Tuesday, September 28, 2010

Chicken and Sausage Jambalaya

Taken from Confections of a Foodie Bride

1/2 cup vegetable oil
2 medium onions, chopped
2 green bell peppers, chopped
2 tsp salt
1 tsp cayenne
1lb smoked sausage, cut into 1/4 inch slices
1 tsp Tony Cachere’s
1 1/2lb chicken, cut into 1-in cubes
3 bay leaves
3 cups rice
3 cups water
3 cups chicken stock
1 cup chopped green onions

Heat the oil in a large Dutch oven over medium heat. Add the onions, bell peppers, salt and cayenne. Stirring often, brown the vegetables for about 20 minutes, or until they are caramelized and dark brown in color. Scrape the bottom and sides to loosen any browned particles. Add the sausage and cook, stirring often for 10 to 15 minutes, scraping the bottom and sides to loosen any browned particles.
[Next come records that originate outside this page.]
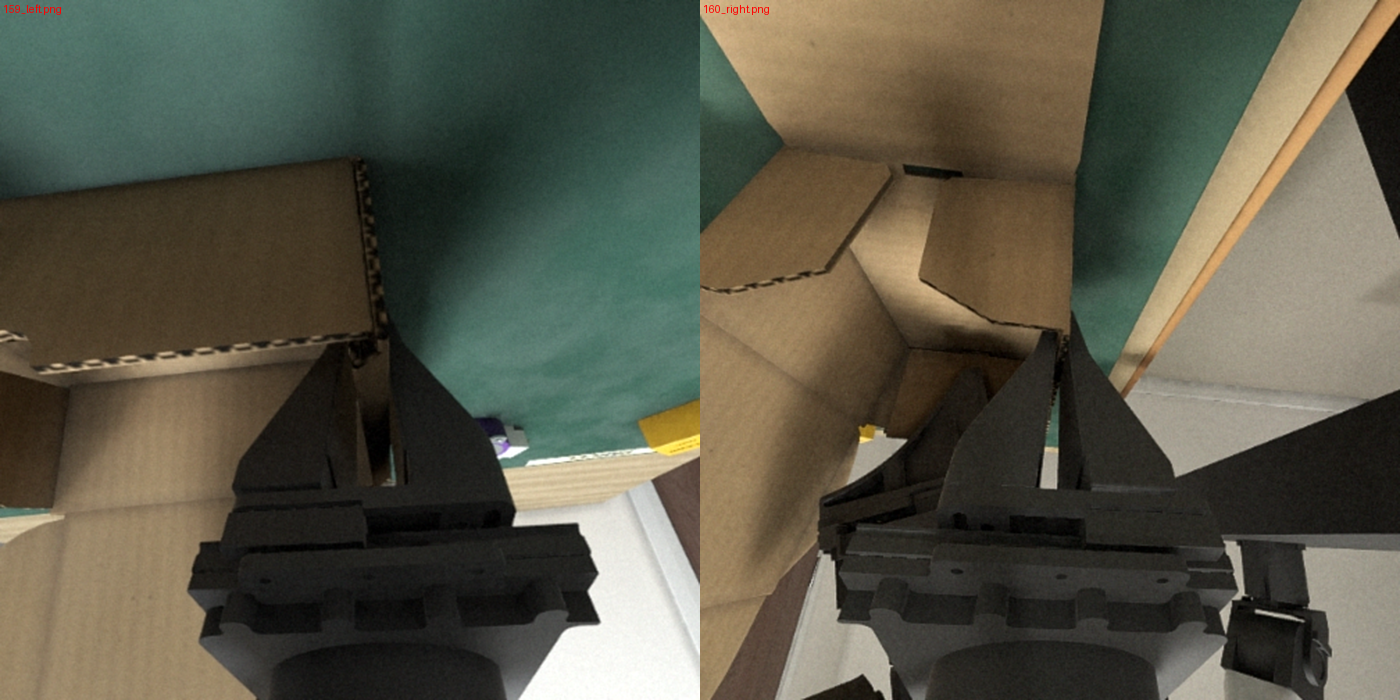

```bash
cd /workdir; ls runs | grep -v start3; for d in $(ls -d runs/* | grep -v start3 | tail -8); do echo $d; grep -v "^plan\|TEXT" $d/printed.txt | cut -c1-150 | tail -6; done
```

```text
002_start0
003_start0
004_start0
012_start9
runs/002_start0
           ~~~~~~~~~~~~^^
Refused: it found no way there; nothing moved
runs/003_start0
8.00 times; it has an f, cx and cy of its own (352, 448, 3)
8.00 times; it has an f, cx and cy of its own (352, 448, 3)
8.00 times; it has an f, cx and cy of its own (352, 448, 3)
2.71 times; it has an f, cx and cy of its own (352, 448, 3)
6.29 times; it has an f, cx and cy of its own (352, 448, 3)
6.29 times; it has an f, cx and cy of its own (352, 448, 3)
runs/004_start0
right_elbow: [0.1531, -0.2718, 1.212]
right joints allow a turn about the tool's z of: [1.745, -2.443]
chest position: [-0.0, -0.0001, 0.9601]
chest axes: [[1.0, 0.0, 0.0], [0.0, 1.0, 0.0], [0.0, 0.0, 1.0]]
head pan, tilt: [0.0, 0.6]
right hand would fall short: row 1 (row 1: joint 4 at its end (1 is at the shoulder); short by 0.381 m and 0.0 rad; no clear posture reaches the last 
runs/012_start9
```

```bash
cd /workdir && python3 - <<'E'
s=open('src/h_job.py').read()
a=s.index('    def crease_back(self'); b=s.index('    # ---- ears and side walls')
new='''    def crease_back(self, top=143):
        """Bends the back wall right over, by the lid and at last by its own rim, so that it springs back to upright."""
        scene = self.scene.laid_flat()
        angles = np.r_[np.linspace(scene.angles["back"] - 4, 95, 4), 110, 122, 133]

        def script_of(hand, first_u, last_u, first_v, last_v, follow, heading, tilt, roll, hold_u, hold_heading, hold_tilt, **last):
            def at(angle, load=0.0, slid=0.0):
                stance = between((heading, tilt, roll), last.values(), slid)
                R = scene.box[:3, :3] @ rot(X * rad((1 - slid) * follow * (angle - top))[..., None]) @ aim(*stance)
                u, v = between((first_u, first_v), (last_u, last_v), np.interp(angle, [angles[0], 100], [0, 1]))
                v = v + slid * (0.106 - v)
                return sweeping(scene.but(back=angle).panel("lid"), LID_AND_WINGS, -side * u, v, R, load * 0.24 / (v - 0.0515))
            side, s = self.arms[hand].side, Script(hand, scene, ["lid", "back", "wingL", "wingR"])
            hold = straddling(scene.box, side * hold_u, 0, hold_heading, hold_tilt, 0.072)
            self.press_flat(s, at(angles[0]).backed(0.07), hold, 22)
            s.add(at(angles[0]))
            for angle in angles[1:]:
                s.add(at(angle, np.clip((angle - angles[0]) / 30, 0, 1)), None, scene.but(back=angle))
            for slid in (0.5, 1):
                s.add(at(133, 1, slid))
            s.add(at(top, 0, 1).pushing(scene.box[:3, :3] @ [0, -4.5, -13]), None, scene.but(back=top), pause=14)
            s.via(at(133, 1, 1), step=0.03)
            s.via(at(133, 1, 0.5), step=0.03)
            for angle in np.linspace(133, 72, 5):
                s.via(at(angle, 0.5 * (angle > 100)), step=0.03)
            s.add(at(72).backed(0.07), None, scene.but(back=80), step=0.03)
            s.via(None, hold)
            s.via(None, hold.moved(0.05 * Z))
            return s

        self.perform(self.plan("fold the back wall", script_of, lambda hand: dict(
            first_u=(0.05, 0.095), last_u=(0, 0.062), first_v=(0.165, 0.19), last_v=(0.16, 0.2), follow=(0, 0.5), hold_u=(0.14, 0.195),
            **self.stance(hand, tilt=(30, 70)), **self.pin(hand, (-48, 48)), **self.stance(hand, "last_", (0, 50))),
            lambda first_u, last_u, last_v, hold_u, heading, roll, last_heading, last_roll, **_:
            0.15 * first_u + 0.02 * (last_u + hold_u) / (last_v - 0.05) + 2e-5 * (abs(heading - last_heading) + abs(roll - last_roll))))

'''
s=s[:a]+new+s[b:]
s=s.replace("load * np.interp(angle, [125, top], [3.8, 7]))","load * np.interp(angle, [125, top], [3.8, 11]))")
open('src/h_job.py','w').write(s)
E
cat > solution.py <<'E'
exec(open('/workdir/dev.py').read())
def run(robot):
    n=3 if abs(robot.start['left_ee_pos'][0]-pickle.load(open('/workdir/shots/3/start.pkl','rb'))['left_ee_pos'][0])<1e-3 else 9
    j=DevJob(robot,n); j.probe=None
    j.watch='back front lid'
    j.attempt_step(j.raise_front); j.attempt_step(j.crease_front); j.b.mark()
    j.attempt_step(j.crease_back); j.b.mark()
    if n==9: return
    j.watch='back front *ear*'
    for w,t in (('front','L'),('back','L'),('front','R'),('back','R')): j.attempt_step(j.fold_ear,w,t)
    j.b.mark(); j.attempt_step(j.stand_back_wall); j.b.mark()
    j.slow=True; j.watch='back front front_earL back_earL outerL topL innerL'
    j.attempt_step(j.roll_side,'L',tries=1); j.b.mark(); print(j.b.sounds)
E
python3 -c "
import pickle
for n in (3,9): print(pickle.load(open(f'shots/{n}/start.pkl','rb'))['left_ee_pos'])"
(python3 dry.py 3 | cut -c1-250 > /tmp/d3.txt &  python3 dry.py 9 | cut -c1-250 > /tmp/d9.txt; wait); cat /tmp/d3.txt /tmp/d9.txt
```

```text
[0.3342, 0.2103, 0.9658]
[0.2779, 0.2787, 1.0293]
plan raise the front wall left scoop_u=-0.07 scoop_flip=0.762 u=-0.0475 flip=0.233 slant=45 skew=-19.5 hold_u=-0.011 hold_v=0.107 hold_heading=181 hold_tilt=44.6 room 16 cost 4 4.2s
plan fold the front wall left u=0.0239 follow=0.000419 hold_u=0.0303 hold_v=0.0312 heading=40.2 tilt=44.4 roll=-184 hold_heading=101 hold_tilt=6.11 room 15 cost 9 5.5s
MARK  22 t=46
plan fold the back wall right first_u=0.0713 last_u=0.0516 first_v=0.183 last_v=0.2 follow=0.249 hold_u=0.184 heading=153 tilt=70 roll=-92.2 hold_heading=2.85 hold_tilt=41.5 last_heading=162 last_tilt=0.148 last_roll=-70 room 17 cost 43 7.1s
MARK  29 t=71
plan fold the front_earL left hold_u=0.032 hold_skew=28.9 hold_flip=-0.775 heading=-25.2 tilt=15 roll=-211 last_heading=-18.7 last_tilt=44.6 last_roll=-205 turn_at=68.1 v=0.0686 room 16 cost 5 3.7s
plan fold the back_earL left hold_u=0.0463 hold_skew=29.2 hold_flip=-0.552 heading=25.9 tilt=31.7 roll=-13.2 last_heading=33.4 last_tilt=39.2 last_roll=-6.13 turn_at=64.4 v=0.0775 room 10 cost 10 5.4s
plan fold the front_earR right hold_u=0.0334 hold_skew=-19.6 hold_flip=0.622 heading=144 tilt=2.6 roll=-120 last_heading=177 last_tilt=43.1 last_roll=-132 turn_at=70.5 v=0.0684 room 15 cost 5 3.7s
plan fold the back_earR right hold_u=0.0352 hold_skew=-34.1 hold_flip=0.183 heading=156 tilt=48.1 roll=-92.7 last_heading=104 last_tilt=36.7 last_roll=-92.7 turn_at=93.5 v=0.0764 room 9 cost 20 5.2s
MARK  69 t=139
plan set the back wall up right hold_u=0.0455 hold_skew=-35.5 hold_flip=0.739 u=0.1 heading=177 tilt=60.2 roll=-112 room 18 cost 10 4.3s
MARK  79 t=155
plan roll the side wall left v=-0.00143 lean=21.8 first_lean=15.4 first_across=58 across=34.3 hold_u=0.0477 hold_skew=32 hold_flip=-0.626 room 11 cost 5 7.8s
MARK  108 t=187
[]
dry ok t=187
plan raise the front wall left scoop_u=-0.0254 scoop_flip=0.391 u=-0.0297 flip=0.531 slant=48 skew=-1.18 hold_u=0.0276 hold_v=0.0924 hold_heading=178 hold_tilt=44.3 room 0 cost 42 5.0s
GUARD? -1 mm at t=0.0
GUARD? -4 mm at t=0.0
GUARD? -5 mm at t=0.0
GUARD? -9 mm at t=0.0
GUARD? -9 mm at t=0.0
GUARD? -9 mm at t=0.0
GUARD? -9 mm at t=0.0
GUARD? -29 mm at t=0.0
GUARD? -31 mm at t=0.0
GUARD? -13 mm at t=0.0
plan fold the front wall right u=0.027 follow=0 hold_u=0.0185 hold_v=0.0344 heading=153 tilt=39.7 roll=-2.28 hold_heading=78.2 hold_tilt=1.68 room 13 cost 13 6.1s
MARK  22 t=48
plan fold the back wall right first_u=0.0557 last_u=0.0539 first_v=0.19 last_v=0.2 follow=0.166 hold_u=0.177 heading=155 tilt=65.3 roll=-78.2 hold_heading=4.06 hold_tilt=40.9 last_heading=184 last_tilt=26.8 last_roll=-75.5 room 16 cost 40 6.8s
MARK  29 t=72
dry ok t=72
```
Season the chicken with Tony Cachere’s. Add the chicken and the bay leaves to the pot. Brown the chicken for 8 to 10 minutes, scrapping the bottom of the pot to loosen any browned particles. Add the rice and stir for 2 to 3 minutes to coat it evenly. Add the water and stock, stir to combine, and cover. Cook over medium heat for 30 to 35 minutes, without stirring, or until the rice is tender and the liquid has been absorbed. Remove the pot from the heat and let stand, covered for 2 to 3 minutes. Remove the bay leaves. Stir in the green onions and serve.

Vermont Apple Cider Donuts

1 cup apple cider
1 cup sugar
1/4 cup vegetable shortening
2 eggs
1/2 cup buttermilk
3 1/2 cups flour
2 tsp baking powder
1 tsp baking soda
1/2 tsp cinnamon
1/4 tsp salt
1/4 tsp nutmeg
vegetable oil or shortening for frying

Glaze
2 cups confectioners' sugar
1/4 cup apple cider

Boil apple cider in small saucepan until it is reduced to 1/4 cup, 8-10 minutes; cool.

Beat sugar with shortening until smooth. Add eggs and mix well, then add buttermilk and reduced cider.

Stir together flour, baking powder, baking soda, cinnamon, salt and nutmeg in another bowl. Add to liquid ingredients; mix just enough to combine.

Add enough oil or shortening to fill a deep pan 3"; heat to 375. Cut dough into donuts or roll into balls. Fry donuts several at a time, turning once or twice, about 4 minutes.